L’esempio di Unitelma ha fatto scuola, e sono sempre di più gli atenei, anche piccoli (e affetti da storici complessi di inferiorità), che stanno tentando il colpaccio ai danni dei vicini più grandi e blasonati, offrendo corsi telematici accanto a quelli tradizionali. Di più, proprio la CRUI ha pubblicato, ormai un anno fa, le linee-guida per la valutazione degli Atenei, e tra gli indicatori per misurare la qualità dei servizi suggerisce anche «la progettazione e l’aggiornamento dei corsi di studio, tenendo conto delle necessità di sviluppo espresse dalla società e dal contesto di riferimento anche in relazione agli obiettivi di internazionalizzazione e alle diverse modalità di erogazione della didattica (in presenza, a distanza o di tipo misto»). Il che va letto, ovviamente, come un invito a tutte le Università che ancora non ce l’hanno a dotarsi al più presto di un braccio, come ha già fatto la “Sapienza” di Roma.

Leggi anche:  “Perché non ci indigniamo?”: al DISPOC la presentazione del libro di Paolo Mancini

Chi insiste a voler fare le cose alla vecchia maniera, e a ribadire che la socialità della vita universitaria non è un lusso per pochi ma un valore imprescindibile, potrebbe, alla lunga, dover soccombere. A meno che, dall’alto, non si cambi radicalmente politica. Il Ministero avrebbe il potere, intanto, di bloccare l’apertura di nuovi “poli didattici”, laddove vi sia il sospetto di una concorrenza sleale. Solo che quel potere lo esercita molto poco, e con la nuova ventata neoliberista e di destra il rischio è che nei prossimi anni lo si eserciti ancora meno. Ma soprattutto, ci vorrebbe un grande piano per democratizzare realmente l’università e per incentivare la frequenza in situ dei corsi, ampliando il diritto allo studio con una robusta politica di borse e prestiti a lungo termine, o anche a fondo perduto. (E premiando anzitutto il merito, certo, perché l’università non ha né deve avere le stesse funzioni della scuola dell’obbligo).

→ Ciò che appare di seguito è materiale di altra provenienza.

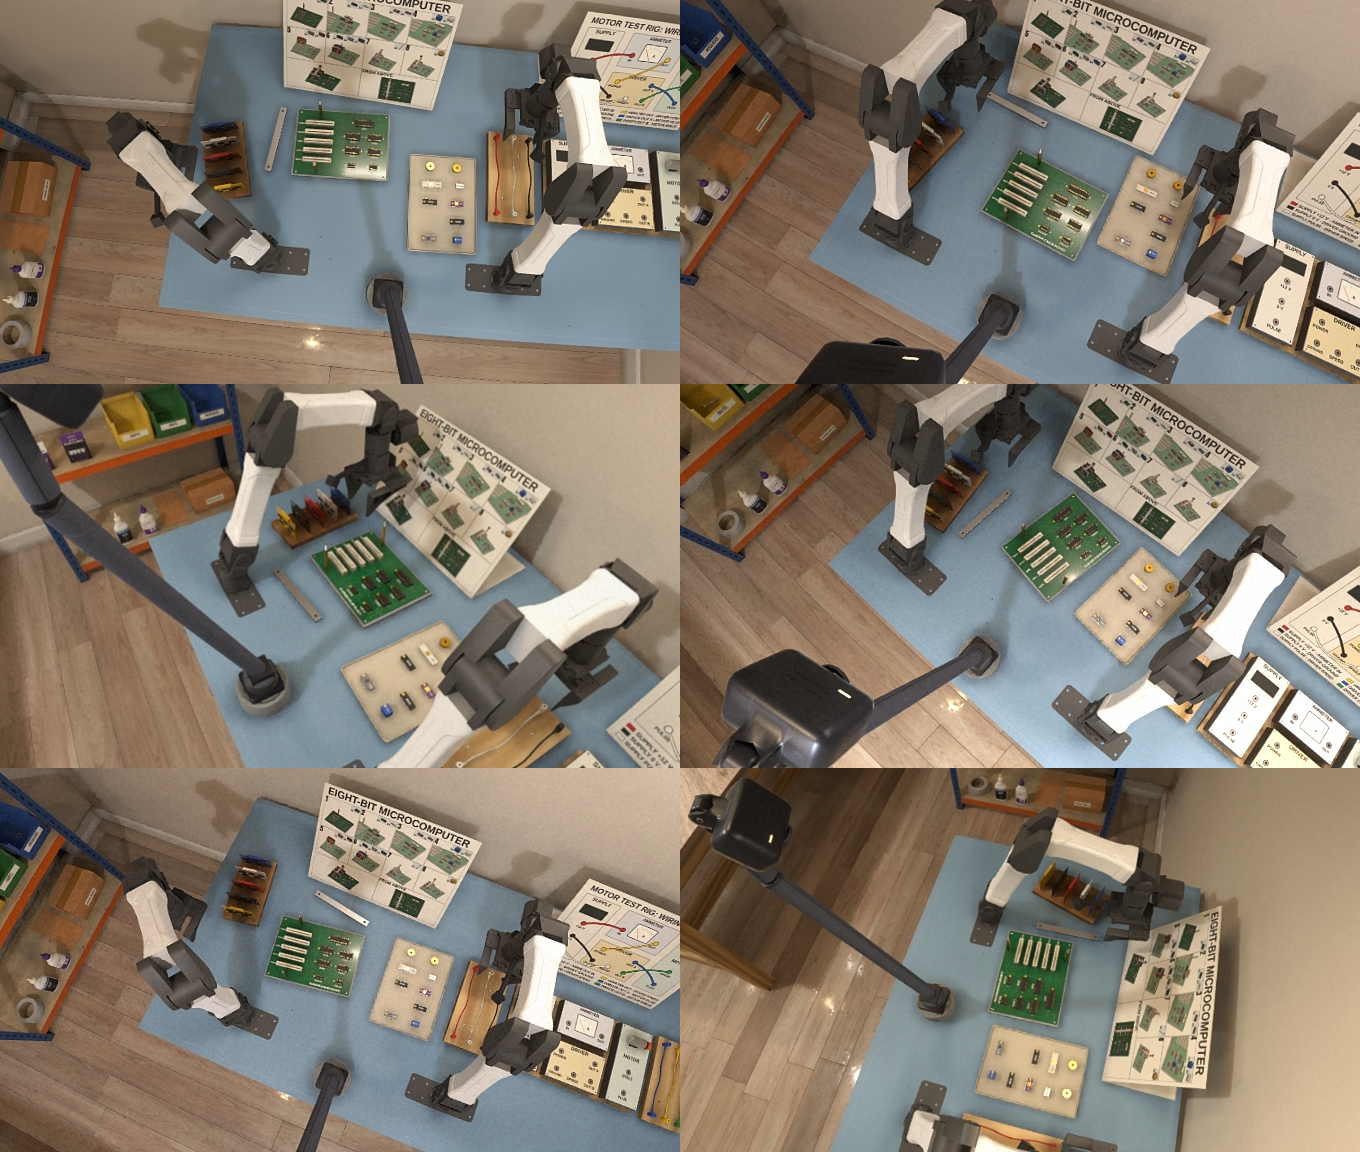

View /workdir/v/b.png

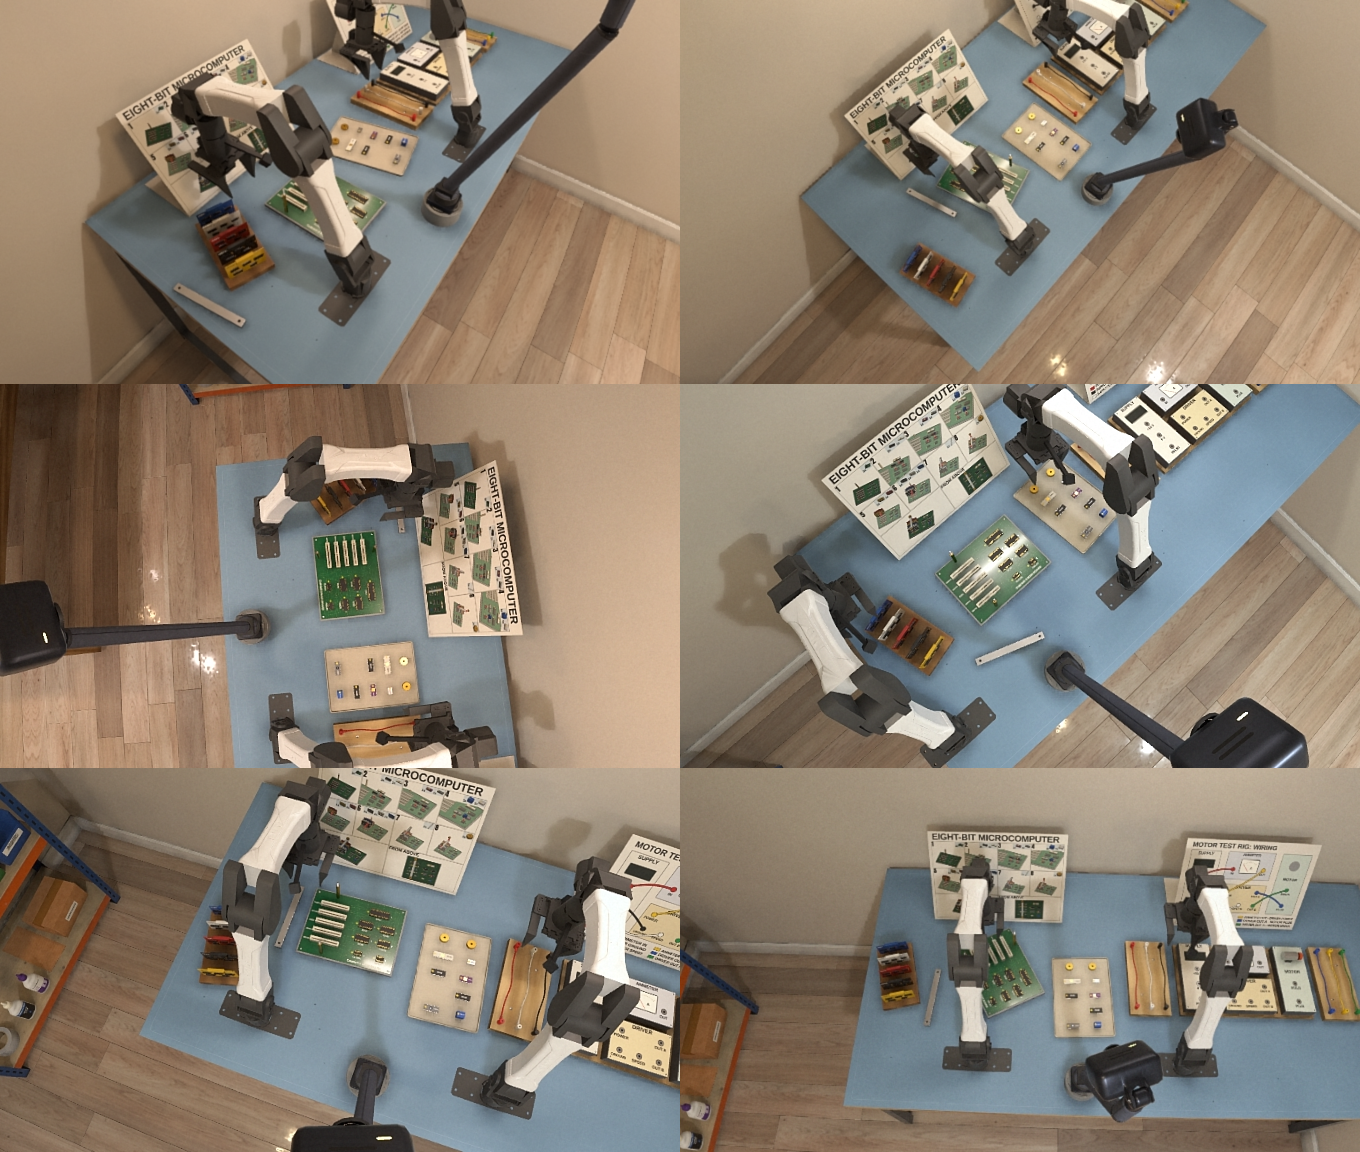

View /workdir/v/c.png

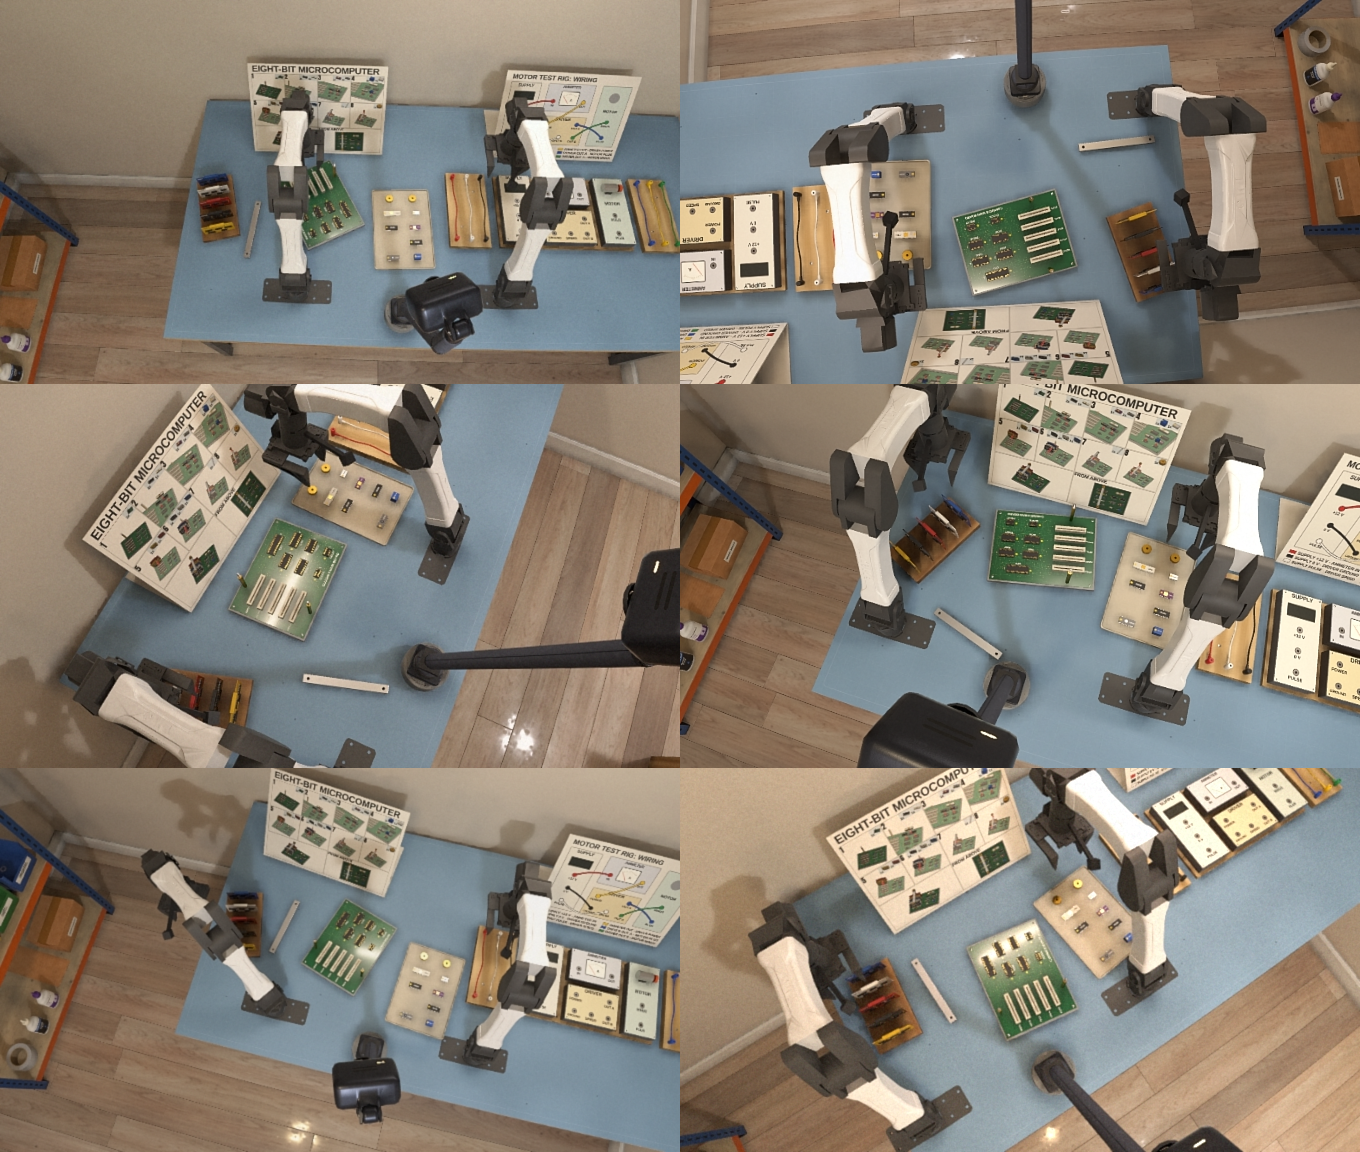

Ma soprattutto, per incentivare la frequenza degli studenti lavoratori, vero bacino d’utenza degli atenei virtuali, si dovrebbero inventare soluzioni nuove e diverse: aprire, per esempio, corsi universitari serali appositi lungo tutto l’anno, o corsi intensivi d’estate e nei periodi in cui è più facile prendere le ferie. Corsi tenuti, magari, anche da quei bravissimi docenti precari di cui sopra, che però andrebbero pagati decentemente. La fisionomia dell’università tradizionale ne uscirebbe certo mutata, e non è affatto detto che questo cambiamento porterebbe a una separazione netta tra atenei di ricerca e community college, tra Università di serie A e di serie B. Ogni strumento, secondo me, dovrebbe essere tentato per contrastare l’ideologia e la pratica dell’insegnamento a distanza. Servirebbero, è ovvio, maggior investimenti. Il PNRR sarebbe stato l’occasione buona per avere i fondi necessari, ma nessuno, neanche a sinistra, sembra averci pensato.